Things looked rosier in the morning, as she lay with Lee's arm around her shoulder while they drank their morning coffee.

"You see," Kate was saying, "what I had hoped to
do was assemble enough quotes of my own to meet him on his own ground.
I even got a book of quotations and started it off--The vow that
binds too strictly snaps itself and 'I hate quotations. Tell me
what you know," that kind of thing. But I can't do it. I
just don't have time to memorize the whole damn book."

"You saw the notes, that Eve and Philip Gardner called?"

"I did. I'll call them later."

"She's only here for another month, did you know that?"

"So she told me. About six times. I don't know what I can do, Sawyer won't see her."

The phone rang.

"Oh hell, it's not even eight o'clock."

"Let the machine get it," Lee said, but Kate was already stretched across to the telephone.

"Yes?" she demanded. "Oh, Al. Hi. Yeah, I was
expecting someone else. What's--Who?" Kate became
quiet and listened for a long time, unconsciously disentangling herself
from Lee's embrace until she was sitting upright on the edge of
the bed. "What do they think about her chances?" she said
finally, listening again. "Okay. Sure. Do you have someone at the
hospital? Good. See you there, twenty minutes." She hung up and
went to the closet.

"That wasn't about David Sawyer, was it?" Lee asked.

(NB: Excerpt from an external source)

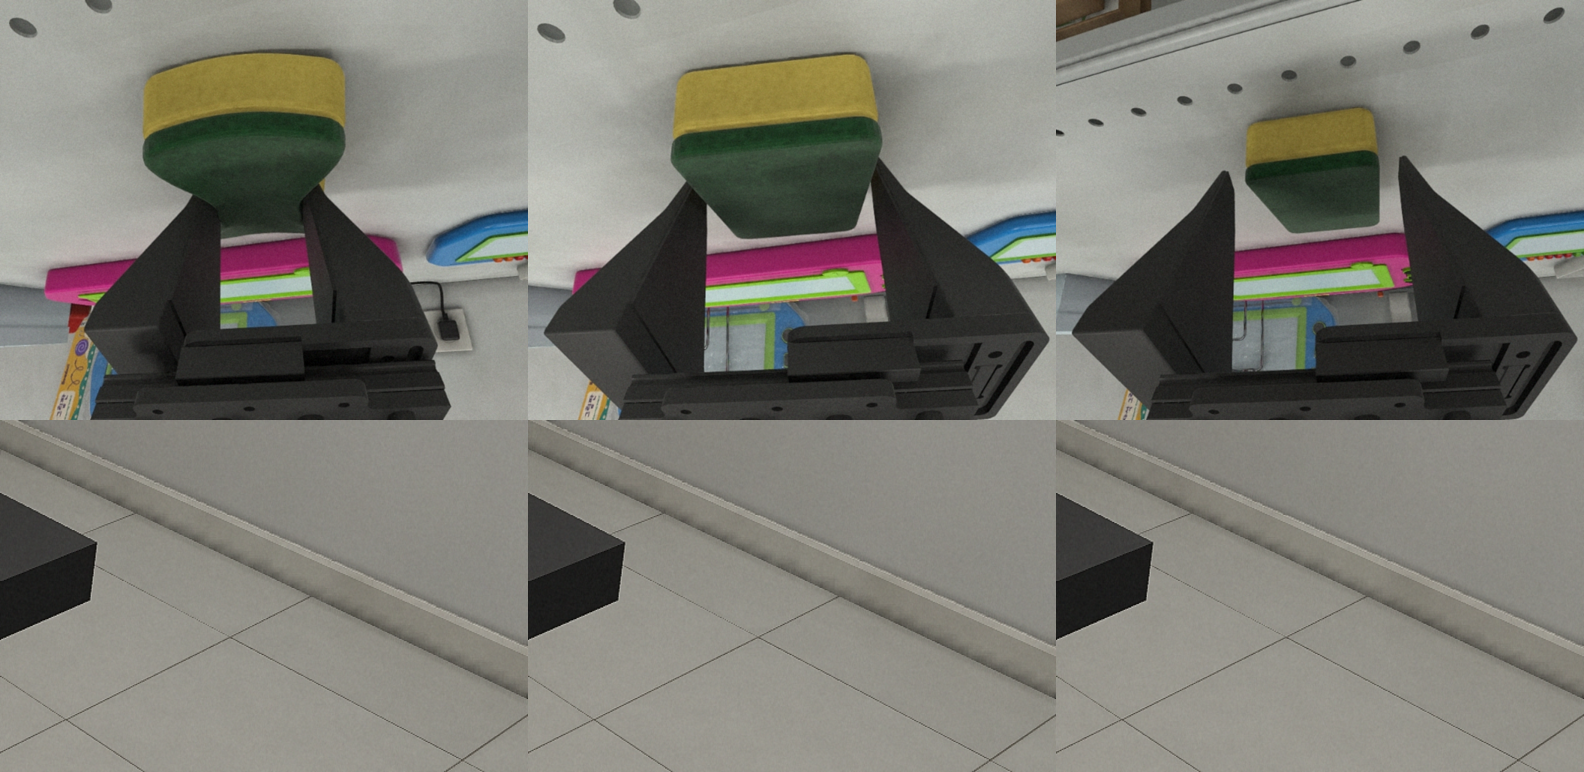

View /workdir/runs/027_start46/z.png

"David... Oh. No, it's another case--fifty
suspects and now one of the family decided he knows which of his
cousins did it and so he took a shot at her early this morning. Several
shots, through the wall of her bedroom, and one of them hit her.
They're all nuts, the whole family. No, I won't bother with
breakfast."

The shower went on and, after two minutes, off again. Kate emerged,
her hair wet but her clothes on, kissed Lee absently, and left. Lee
listened to her lover's feet on the stairs, the familiar pause in
front of the closet while the wicked gun was strapped on, then the
front door opened and closed. A car started up on the street outside,
where Kate had left it instead of rattling the garage door late last
night, and she was gone. Lee sighed and set about the laborious
business of the day.

Not that night, nor the next morning, but the following day over dinner the conversation was resumed.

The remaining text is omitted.